A mother told of their family fortune had, after her car caught fire in the Lions cabin in a Safari Park.
Helen Clements and her two children were about 100 meters away from the lion, when the car overheated and started smoking.
Rangers rescued the trio and no visitors or animals at Longleat Safari Park were injured.
Mrs. Clements said: "it would have in the flamingos or the camels, but no, it had to go to the lion enclosure."
She was on her first visit to the Wiltshire-Safari Park with son George, nine, and 12-year-old daughter Charlie when unfolding the drama on Friday afternoon.
Although the experience said "pretty scary" Mrs Clements, of Kingswood, Gloucestershire, now the funny page could look.
Helen Clements, pictured with daughter Charlie and his son George, praised the Rangers for their helpShe initially thought that steam out of the car came and stopped when it stopped in the inside of the compartment.
"" "Then basically we thought:" it's not steam, smoke that is actually "," she told BBC News.

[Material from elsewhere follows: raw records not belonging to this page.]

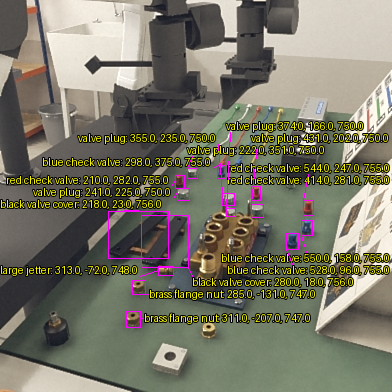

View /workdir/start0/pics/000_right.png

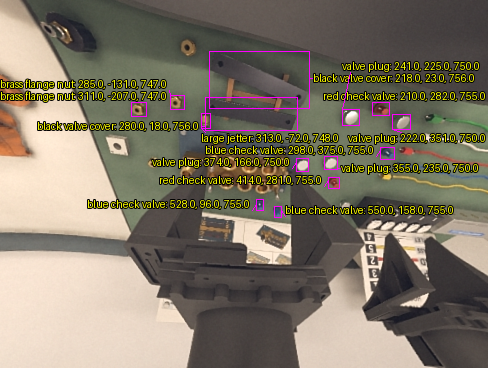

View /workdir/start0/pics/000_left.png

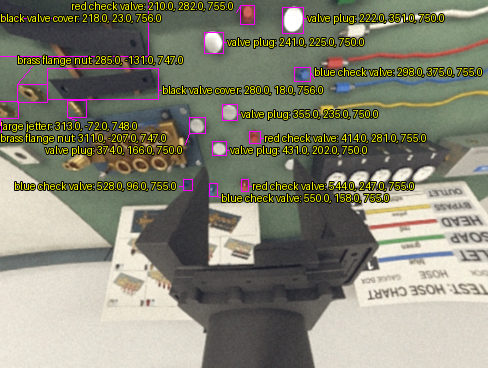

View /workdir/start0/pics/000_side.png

"It has been getting fatter and fatter, and of course come at us, and then we saw the flames."
They sound their Horn, and both she and George opened their doors, before Rangers ran towards them.
'Dilemma'"" "Unfortunately, they were shouting:" get back in the car, not the car,"she added.
"It was what a situation -? You get out of the car, because you are on fire? "And they say you back in the car, so that was the dilemma."
Her son got out of the car and ran, but Ms. Clements recalled him.
Within moments, a ranger in a vehicle and she and the children had before, threats to security inside jumped upwards pulled.
Mrs. Clements said the Rangers have been "fantastic".
They and their children not the Lions at the time see how were other cars in front of them, she added.
"I can laugh about it now, as it is only a car and we all are sure," Ms Clements said. "You laugh at the funny side.
"But -why the lion enclosure?"
Asked if she had any plans for other day trips over Easter, she joked: "I don't think anybody would want to come."
The fire was extinguished after the Lions out of the housing eyewitness George Lear said the Lions "not her eyes of fire and smoke" Rangers had to move the lions from the housing while the rescue has taken placeKevin Ashley, said of the Safari Park, the lions have been cleaned, from which the housing and the Park was closed.
He added that the fire was extinguished quickly and had violated no animals.
Visitors George Lear said: "the Lions kept their distance only and was not her eyes of fire and smoke."
"The Rangers were pushing them back, but they were reluctant on the way, as she looked interested."
He added that the air was filled with black smoke, after the car was engulfed by flames.
Also, Gabrielle Owen, of Newport, who said that it could have been a "terrible story" was in the cabin.
She praised the Rangers, described it as a "blazingly fast in dealing with the incident".